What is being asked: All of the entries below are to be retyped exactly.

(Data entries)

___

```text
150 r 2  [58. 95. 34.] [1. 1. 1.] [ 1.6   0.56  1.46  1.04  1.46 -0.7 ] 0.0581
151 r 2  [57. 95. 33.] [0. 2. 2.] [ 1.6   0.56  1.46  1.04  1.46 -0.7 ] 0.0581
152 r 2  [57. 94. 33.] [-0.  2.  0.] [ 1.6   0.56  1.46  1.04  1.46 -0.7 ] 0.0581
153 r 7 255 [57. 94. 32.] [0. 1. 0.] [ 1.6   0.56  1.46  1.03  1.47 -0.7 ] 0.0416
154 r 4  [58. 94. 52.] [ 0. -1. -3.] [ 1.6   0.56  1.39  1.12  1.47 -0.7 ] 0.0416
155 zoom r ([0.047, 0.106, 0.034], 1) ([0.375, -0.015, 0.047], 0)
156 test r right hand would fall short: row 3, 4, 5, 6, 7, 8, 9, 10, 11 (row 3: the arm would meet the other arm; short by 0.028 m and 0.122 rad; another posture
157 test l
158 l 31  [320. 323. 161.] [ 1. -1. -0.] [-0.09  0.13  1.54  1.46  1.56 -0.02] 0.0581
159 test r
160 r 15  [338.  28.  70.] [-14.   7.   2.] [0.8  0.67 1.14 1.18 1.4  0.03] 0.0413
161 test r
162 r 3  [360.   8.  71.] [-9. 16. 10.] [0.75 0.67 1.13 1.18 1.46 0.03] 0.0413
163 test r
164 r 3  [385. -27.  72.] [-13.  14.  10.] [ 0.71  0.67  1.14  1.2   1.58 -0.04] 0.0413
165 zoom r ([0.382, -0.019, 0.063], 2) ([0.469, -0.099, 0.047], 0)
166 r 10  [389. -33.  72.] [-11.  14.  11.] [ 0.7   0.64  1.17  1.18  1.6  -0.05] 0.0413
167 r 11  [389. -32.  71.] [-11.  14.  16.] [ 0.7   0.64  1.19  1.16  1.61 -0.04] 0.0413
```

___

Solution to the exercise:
```text
150 r 2  [58. 95. 34.] [1. 1. 1.] [ 1.6   0.56  1.46  1.04  1.46 -0.7 ] 0.0581
151 r 2  [57. 95. 33.] [0. 2. 2.] [ 1.6   0.56  1.46  1.04  1.46 -0.7 ] 0.0581
152 r 2  [57. 94. 33.] [-0.  2.  0.] [ 1.6   0.56  1.46  1.04  1.46 -0.7 ] 0.0581
153 r 7 255 [57. 94. 32.] [0. 1. 0.] [ 1.6   0.56  1.46  1.03  1.47 -0.7 ] 0.0416
154 r 4  [58. 94. 52.] [ 0. -1. -3.] [ 1.6   0.56  1.39  1.12  1.47 -0.7 ] 0.0416
155 zoom r ([0.047, 0.106, 0.034], 1) ([0.375, -0.015, 0.047], 0)
156 test r right hand would fall short: row 3, 4, 5, 6, 7, 8, 9, 10, 11 (row 3: the arm would meet the other arm; short by 0.028 m and 0.122 rad; another posture
157 test l
158 l 31  [320. 323. 161.] [ 1. -1. -0.] [-0.09  0.13  1.54  1.46  1.56 -0.02] 0.0581
159 test r
160 r 15  [338.  28.  70.] [-14.   7.   2.] [0.8  0.67 1.14 1.18 1.4  0.03] 0.0413
161 test r
162 r 3  [360.   8.  71.] [-9. 16. 10.] [0.75 0.67 1.13 1.18 1.46 0.03] 0.0413
163 test r
164 r 3  [385. -27.  72.] [-13.  14.  10.] [ 0.71  0.67  1.14  1.2   1.58 -0.04] 0.0413
165 zoom r ([0.382, -0.019, 0.063], 2) ([0.469, -0.099, 0.047], 0)
166 r 10  [389. -33.  72.] [-11.  14.  11.] [ 0.7   0.64  1.17  1.18  1.6  -0.05] 0.0413
167 r 11  [389. -32.  71.] [-11.  14.  16.] [ 0.7   0.64  1.19  1.16  1.61 -0.04] 0.0413
```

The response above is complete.